As COVID-19 cases continue to climb across the province, B.C. announced new, temporary restrictions on social gatherings, travel and group physical activities for the Vancouver Coastal Health (VCH) and Fraser Health regions, with a couple exceptions.
Announcing 567 new cases of the virus on Saturday, Nov. 7, Provincial Health Officer Dr. Bonnie Henry said “urgent and focused action” is needed, particularly in the affected health regions. There were 122 new positive cases in the VCH region, of which Whistler is a part, and 411 in the Fraser Health zone as of Saturday.
“Right now, it is very important that everyone in these areas of Vancouver Coastal Health and Fraser Health significantly reduce their social interactions,” said Henry in a rare weekend update. “I know this is hard. I know we don’t want to have to be doing this, but we need to support each other right now to make this break.”
In effect from 10 p.m. tonight until 3 p.m. on Nov. 23, the new orders limit social gatherings of any size to one’s immediate household. This supersedes the standing 50-person limit on group gatherings that had been in place for months.
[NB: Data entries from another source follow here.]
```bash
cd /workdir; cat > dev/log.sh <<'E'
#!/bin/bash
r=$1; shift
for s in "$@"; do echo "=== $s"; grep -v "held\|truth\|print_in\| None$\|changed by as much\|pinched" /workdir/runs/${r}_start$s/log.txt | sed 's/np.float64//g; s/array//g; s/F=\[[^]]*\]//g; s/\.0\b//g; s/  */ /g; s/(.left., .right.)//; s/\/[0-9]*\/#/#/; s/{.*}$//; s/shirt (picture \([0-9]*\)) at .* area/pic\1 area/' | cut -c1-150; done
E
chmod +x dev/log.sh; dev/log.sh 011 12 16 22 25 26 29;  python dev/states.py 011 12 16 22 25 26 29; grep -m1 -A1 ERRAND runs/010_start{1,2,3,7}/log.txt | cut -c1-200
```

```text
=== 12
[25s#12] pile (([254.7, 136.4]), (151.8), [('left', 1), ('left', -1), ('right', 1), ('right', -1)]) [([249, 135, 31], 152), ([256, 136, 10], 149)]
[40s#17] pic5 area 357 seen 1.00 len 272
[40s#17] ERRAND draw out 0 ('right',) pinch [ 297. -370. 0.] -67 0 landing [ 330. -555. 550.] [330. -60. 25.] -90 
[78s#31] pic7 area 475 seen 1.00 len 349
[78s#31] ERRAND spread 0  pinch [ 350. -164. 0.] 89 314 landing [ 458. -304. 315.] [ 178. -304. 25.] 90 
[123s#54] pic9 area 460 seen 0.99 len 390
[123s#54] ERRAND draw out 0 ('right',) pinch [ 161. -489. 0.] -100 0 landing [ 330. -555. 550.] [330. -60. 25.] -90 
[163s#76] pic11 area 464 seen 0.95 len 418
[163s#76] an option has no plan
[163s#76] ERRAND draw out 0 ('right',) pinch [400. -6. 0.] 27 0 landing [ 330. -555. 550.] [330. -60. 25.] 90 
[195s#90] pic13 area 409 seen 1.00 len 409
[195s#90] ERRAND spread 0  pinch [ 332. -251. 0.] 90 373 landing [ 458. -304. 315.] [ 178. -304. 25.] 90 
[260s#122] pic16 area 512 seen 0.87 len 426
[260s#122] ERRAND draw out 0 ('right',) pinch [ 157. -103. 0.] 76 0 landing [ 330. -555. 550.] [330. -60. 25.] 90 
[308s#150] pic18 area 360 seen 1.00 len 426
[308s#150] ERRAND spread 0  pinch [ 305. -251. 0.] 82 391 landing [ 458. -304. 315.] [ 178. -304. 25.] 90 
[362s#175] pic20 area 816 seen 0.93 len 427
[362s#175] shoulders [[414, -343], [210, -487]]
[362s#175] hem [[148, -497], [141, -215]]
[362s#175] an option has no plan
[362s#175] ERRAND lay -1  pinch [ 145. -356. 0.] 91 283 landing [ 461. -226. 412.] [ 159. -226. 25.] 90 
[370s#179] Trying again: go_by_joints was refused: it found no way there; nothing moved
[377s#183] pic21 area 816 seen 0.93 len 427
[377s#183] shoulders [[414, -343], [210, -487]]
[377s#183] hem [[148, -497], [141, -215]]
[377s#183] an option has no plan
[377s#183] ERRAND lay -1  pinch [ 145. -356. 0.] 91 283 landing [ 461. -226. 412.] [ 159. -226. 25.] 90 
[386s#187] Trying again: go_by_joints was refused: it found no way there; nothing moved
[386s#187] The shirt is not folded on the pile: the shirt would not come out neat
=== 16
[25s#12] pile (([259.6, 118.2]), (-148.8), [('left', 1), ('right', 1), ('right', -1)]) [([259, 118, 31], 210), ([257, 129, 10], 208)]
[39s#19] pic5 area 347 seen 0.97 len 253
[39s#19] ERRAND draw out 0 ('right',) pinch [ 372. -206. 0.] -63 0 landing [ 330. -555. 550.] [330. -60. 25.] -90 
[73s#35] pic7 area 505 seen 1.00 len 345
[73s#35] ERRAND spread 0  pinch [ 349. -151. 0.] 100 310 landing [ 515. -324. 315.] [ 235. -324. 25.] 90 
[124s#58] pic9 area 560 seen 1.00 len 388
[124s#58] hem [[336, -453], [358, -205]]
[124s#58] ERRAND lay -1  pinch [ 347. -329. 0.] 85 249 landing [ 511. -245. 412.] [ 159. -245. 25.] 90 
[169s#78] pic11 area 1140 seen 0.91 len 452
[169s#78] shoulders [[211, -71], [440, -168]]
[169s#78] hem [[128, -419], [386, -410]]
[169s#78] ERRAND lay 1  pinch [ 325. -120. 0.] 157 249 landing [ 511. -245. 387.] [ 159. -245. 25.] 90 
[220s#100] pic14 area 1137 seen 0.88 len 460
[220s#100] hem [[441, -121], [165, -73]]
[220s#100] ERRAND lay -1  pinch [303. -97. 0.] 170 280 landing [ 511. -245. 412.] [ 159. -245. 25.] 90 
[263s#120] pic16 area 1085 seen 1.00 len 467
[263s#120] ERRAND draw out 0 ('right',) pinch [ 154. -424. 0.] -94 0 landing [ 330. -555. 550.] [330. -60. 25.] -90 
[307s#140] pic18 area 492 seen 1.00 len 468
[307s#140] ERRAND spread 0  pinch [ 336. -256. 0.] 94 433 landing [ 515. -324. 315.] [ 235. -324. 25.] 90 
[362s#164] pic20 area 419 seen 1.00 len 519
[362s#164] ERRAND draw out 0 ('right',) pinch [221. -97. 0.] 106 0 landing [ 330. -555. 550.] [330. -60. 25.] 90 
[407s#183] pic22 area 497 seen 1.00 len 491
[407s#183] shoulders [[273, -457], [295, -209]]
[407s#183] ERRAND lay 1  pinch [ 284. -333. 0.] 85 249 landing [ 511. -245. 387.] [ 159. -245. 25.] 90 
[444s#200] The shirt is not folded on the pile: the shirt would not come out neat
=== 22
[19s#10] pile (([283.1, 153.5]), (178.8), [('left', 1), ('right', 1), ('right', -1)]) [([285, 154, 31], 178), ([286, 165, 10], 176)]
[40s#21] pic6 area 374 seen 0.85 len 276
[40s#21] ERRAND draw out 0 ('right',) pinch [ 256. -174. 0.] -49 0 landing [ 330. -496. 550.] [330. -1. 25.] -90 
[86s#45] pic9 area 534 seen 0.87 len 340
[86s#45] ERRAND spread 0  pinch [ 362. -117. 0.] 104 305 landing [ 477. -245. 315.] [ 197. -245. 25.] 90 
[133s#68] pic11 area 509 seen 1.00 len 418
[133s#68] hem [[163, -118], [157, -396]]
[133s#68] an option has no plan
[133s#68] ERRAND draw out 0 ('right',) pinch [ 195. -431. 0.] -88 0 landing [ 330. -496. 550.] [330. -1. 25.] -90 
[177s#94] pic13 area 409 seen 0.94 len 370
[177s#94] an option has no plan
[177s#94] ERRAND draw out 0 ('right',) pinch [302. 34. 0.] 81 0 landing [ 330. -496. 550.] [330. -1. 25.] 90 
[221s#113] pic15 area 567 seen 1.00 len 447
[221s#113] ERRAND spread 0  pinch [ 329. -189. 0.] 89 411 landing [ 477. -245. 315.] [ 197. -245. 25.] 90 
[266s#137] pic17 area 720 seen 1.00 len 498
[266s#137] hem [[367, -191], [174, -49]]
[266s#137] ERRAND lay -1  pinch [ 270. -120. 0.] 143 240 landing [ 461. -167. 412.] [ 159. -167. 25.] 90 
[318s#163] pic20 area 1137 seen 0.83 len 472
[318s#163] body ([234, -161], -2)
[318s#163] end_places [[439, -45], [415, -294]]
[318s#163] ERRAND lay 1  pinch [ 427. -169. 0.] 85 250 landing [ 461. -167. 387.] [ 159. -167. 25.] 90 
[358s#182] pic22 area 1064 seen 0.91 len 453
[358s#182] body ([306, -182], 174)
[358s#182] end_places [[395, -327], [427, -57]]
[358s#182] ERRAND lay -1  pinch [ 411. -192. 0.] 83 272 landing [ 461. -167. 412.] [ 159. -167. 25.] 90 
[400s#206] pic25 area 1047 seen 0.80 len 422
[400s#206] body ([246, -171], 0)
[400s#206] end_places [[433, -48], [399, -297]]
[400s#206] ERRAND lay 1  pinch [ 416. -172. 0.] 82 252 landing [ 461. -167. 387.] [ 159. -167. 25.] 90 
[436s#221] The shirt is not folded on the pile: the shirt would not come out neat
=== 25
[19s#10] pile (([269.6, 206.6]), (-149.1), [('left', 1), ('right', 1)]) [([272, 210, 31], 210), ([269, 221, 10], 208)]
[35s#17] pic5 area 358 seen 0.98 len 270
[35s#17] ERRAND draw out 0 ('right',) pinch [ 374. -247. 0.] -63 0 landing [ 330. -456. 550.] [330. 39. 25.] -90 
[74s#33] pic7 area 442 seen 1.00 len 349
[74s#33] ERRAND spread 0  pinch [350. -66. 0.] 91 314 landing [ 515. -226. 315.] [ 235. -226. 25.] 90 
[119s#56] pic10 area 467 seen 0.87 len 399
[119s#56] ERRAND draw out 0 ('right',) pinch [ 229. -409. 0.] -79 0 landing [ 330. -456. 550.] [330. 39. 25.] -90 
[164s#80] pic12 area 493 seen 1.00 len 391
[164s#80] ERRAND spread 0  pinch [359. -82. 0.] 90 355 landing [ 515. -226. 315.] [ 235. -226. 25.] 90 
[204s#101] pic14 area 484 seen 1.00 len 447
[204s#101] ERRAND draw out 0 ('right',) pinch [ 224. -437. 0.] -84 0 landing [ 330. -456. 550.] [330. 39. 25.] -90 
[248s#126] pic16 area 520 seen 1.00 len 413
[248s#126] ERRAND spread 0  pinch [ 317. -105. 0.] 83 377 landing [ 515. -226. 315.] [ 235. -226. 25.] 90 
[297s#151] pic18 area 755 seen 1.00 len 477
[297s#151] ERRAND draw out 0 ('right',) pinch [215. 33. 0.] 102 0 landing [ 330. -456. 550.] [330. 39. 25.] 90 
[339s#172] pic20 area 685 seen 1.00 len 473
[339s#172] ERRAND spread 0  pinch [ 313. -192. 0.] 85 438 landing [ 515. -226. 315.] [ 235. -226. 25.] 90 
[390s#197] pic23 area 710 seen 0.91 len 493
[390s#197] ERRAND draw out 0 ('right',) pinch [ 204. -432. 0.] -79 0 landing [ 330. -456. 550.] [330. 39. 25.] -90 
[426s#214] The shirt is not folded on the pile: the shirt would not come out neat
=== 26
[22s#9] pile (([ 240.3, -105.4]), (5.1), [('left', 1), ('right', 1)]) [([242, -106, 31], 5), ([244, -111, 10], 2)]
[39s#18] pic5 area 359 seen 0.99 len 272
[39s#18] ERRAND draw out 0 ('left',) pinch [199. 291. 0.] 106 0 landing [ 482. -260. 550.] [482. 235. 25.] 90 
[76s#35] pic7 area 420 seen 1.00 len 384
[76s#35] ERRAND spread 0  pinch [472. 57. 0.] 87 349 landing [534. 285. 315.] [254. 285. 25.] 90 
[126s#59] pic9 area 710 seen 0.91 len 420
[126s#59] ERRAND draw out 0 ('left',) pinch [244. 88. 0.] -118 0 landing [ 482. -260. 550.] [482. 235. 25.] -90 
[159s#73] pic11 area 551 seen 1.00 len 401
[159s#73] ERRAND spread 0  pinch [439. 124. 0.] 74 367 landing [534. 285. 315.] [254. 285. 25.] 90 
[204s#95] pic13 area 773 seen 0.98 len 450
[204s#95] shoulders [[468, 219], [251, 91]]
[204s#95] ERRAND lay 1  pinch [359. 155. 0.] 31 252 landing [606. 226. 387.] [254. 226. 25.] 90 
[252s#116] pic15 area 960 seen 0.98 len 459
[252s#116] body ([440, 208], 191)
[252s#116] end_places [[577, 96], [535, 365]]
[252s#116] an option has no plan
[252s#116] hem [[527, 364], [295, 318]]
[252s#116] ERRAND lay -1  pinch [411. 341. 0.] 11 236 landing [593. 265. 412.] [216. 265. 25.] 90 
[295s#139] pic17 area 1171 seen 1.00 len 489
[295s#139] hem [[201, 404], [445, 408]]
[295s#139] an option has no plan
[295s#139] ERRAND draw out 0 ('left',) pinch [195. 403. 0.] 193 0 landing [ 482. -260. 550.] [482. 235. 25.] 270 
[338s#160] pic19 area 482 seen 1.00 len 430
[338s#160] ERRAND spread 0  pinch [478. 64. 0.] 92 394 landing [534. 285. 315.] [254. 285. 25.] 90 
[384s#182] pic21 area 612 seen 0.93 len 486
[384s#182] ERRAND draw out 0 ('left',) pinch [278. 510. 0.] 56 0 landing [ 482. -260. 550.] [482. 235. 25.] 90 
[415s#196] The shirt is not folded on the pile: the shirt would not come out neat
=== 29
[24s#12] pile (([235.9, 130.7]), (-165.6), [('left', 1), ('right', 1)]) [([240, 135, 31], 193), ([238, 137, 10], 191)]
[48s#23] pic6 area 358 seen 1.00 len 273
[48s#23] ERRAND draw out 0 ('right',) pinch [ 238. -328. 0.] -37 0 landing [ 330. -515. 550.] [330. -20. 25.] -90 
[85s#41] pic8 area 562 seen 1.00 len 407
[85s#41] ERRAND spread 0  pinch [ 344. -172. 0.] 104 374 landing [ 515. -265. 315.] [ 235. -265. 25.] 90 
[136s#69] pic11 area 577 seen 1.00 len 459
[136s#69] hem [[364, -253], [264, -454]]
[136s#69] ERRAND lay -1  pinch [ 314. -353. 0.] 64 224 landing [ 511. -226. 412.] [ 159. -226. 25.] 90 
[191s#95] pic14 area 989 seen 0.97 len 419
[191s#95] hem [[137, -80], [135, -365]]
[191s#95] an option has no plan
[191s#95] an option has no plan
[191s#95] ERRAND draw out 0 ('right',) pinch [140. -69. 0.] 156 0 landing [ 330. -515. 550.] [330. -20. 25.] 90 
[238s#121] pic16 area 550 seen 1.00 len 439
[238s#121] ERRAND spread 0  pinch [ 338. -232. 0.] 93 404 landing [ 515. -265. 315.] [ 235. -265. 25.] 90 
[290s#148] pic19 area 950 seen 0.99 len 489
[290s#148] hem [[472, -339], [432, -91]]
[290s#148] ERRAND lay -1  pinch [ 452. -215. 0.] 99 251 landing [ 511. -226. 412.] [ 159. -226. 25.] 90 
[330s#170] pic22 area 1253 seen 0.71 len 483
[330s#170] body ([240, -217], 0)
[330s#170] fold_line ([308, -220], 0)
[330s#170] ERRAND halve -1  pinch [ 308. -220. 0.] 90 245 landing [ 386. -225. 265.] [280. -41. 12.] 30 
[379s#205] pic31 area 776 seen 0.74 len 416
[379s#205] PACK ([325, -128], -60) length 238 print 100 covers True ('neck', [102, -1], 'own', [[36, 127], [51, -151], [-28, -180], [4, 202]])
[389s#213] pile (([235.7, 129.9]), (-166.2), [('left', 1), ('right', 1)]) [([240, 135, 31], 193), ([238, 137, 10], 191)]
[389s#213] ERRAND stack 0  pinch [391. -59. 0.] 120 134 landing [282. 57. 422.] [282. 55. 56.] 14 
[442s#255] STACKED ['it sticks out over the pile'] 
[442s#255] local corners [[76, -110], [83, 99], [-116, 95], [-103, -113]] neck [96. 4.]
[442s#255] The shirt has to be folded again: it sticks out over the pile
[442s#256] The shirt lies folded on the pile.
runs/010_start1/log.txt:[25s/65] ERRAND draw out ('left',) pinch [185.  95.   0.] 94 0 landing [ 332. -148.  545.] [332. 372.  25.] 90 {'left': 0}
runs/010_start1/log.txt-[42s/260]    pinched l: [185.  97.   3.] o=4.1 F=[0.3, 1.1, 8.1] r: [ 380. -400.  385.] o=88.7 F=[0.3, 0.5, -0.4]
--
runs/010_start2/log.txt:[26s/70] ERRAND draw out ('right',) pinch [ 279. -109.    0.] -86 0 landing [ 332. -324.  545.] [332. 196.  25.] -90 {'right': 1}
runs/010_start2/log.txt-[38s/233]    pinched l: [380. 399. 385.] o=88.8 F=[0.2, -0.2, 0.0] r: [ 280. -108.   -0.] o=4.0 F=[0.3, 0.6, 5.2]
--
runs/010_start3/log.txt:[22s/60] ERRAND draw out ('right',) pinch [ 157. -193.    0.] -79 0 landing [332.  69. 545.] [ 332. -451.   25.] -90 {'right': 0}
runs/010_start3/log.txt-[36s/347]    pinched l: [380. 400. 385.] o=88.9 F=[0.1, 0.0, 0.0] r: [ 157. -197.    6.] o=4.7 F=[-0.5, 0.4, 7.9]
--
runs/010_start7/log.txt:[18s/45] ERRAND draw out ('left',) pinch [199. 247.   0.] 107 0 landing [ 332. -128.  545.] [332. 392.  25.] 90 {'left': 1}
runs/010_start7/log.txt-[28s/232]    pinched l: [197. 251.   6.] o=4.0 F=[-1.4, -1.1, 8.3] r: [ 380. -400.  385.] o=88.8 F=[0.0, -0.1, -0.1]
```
Funerals and weddings will be allowed to proceed, provided they only involve one’s immediate household. No associated receptions, either at a home or in a public venue, will be permitted.
“This is a time-limited order, but this is what we need to do now,” Henry added.
Non-essential travel to and from the affected health regions will be strongly discouraged, which will have major implications for Whistler as resort businesses struggle to weather the slower shoulder season.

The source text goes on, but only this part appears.